What Expenses Can UK Landlords Deduct From Rental Income?

If you receive rental income from letting out property in the UK, you’ll likely need to declare that rental profit on a self-assessment tax return. The good news is that landlords can deduct certain allowable expenses before calculating tax. But what costs can you offset against rental income?

Allowable expenses help reduce your taxable profit, which in turn cuts your income tax bill. However, the rules on deductions depend on your property type and circumstances. For example, you may be able to offset different amounts for mortgage interest depending on whether you let residential property or commercial units.

 

Key Allowable Deductions for Landlords

Typical allowable expenses for landlords include:

Mortgage interest

You can usually deduct 20% of residential mortgage interest. For commercial property, deduct 100%.

Repairs and maintenance

Deduct costs to restore property to original condition e.g. fixing a broken boiler.

Services and bills

Water rates, council tax, utilities, cleaning, and gardening services.

Letting fees

Deduct letting agency charges and management fees.

Professional fees

Accountancy and legal fees related to letting out the property.

Insurance

Deduct buildings, contents, public liability and other relevant policies.

Advertising

Marketing costs to find new tenants.

 

Rules and Exceptions

Bear in mind that capital improvements can’t be deducted from rental profit. These are defined as alterations that improve on or change the property’s original state. For example, you can’t deduct costs for a kitchen upgrade.

Also note that there are special rules for certain property types like furnished holiday lets. And if you claim for part expenses shared between rental and personal use, you can only deduct the rental portion.

 

Mortgage Interest Rules

For residential property, individual landlords can usually only deduct 20% of their mortgage interest payments from property income. This aims to offset the basic 20% income tax rate. However, the deductible amount may differ if you pay tax at a higher or lower rate.

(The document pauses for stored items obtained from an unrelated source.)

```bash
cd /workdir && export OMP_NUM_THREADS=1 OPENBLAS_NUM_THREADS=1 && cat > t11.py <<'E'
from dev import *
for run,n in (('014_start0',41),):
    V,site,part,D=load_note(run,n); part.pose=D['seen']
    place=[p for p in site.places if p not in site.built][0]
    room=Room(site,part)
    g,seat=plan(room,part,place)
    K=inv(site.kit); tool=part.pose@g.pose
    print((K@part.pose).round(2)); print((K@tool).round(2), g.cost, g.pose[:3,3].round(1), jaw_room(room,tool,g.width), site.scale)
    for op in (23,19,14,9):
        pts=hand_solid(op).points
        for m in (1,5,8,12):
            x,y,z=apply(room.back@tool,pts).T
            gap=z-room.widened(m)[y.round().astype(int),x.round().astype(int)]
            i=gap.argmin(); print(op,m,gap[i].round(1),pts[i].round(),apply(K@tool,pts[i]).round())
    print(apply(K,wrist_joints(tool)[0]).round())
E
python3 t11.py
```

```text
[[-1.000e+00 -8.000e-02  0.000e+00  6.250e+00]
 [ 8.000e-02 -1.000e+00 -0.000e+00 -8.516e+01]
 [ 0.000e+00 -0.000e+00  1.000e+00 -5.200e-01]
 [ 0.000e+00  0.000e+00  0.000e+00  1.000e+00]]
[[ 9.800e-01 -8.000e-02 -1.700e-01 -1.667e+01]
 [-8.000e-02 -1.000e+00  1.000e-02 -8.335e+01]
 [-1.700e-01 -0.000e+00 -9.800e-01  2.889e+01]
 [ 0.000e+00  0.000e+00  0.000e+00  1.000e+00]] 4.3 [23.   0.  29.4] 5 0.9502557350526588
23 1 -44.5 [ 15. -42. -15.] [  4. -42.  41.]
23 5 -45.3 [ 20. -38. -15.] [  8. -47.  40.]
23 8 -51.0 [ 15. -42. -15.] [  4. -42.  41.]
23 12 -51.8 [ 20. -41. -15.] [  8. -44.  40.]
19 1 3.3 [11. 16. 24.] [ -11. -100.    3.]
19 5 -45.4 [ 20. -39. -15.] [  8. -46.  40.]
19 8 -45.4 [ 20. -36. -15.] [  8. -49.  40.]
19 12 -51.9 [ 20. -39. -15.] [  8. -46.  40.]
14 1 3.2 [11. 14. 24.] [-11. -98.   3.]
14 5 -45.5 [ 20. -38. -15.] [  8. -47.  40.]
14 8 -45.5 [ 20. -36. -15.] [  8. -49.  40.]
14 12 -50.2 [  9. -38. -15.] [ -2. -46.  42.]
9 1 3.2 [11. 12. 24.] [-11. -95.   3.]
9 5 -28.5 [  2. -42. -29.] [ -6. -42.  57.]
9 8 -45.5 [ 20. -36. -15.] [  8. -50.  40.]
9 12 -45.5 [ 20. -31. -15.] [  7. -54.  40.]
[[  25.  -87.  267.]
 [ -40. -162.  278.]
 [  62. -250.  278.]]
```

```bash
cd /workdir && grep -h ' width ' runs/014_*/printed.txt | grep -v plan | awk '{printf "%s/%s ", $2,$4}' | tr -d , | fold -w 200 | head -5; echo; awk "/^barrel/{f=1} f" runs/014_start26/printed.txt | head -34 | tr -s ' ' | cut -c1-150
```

There are also special rules if you used an increased mortgage loan to fund repairs or improvements. The interest on this extra borrowing may still qualify for tax relief even if the work itself doesn’t count as “repairs”.

 

Get Professional Advice

Deductions can be complex, with expenses qualifying in some situations but not others. Before completing your self-assessment, it’s worth consulting an accountant or tax advisor about your individual circumstances. They can ensure rental expenses meet the “wholly and exclusively” test for deductibility.

Careful record keeping is also vital when claiming deductions like part expenses. With good documentation, you can maximise allowable costs and legally minimise your rental income tax bill. Just don’t fall foul of the rules by deducting prohibited costs like capital improvements.

 

Disclaimer. This article has been prepared for information purposes only. Formal professional advice is strongly recommended before making decisions on the topics discussed in this release. No responsibility for any loss to any person acting, or not acting, as a result of this release can be accepted by us, or any person affiliated with us.